Hamza al-Ghamdi (in arabo: حمزة الغامدي‎; Al-Baha, 18 novembre 1980New York, 11 settembre 2001) è stato un terrorista saudita.

Biografia[modifica | modifica wikitesto]

È stato un membro di al-Qāʿida e uno dei pirati dell'aria del volo United Airlines 175 che fu dirottato e fatto schiantare col suo carico umano contro la seconda torre del World Trade Center di New York, nel quadro degli attentati dell'11 settembre 2001. [1][2]

Hamza al-Ghamdi

Secondo la Commissione sul''11 settembre, al-Ghamdi lasciò la sua famiglia per andare in Cecenia a combattere i russi, nei primi mesi del 2000, dove conobbe Mohand al-Shihri, che si imbarcherà con lui sul volo UA 175. Chiamò la famiglia numerose volte, dicendo che era in Cecenia.

Conosciuto con l'alias di Julaibeeb durante i preparativi si recò negli Emirati Arabi Uniti, dove ottenne un visto per gli USA, presumibilmente pagatogli da Mustafa al-Hawasawi. Altri cinque dirottatori si recarono negli Emirati Arabi, tra cui Majed Moqed, Ahmed al-Nami, Saeed al-Ghamdi, Ahmed al-Haznawi e Wail al-Shehri.

Nel gennaio 2001 prese in affitto una casella postale a Delray Beach, Florida, insieme a Mohand al-Shihri. Secondo l'FBI, al-Ghamdi non si recò negli USA prima del 28 maggio 2001, con un volo da Londra, insieme a Mohand al-Shihri e Abdulaziz al-Omari.

Nel marzo 2001 viene ripreso in un video-testamento, come fecero molti dirottatori, per annunciare il loro martirio. Il filmato fu trasmesso da al Jazeera nel 2002. Nel video, al-Ghamdi non parla, ma viene visto studiare mappe e manuali di volo.

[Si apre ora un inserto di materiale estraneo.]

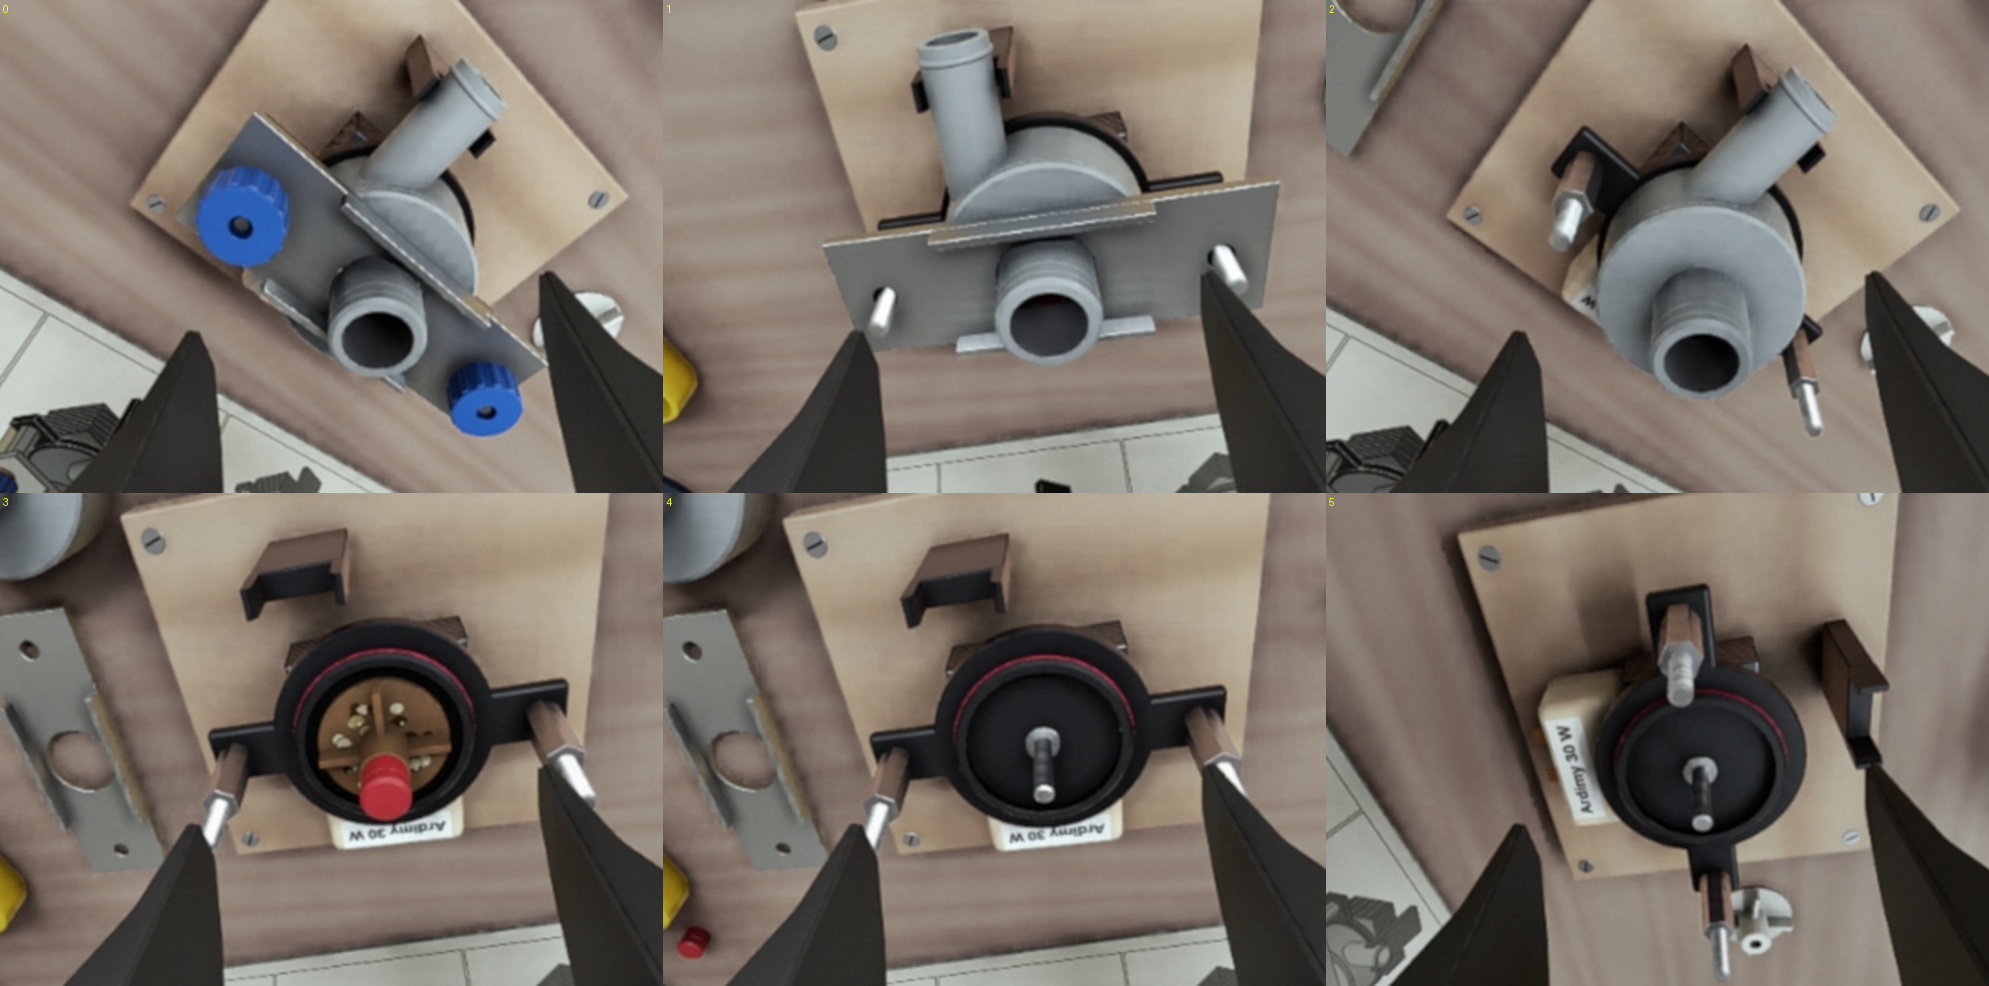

Il 29 o il 30 agosto al-Ghamdi compra un biglietto del volo UA 175 per sé e per suo fratello Ahmed. Hamza e Ahmed alloggiarono al Charles Hotel di Cambridge, Massachusetts, in cui rimasero fino l'8 settembre, quando si spostarono al Days Hotel a Brighton, vicino a Boston, in cui rimasero fino la mattina degli attacchi.

La mattina dell'11 settembre, lui e Ahmed presero un taxi fino al Logan International Airport, dove si imbarcarono alle 7:27 sul volo UA 175 da Boston a Los Angeles. Durante le operazioni di dirottamento, lui e suo fratello Ahmed costrinsero i passeggeri a spostarsi verso la coda dell'aereo, mentre Mohand al-Shihri e Fayez Banihammad uccidevano i piloti, così che Marwan al-Shehhi potesse pilotarlo contro la Torre Sud del WTC.

Note[modifica | modifica wikitesto]

  1. ^ (EN) commissione 9-11 (file .pdf)
  2. ^ (EN) elenco dirottatori

Voci correlate[modifica | modifica wikitesto]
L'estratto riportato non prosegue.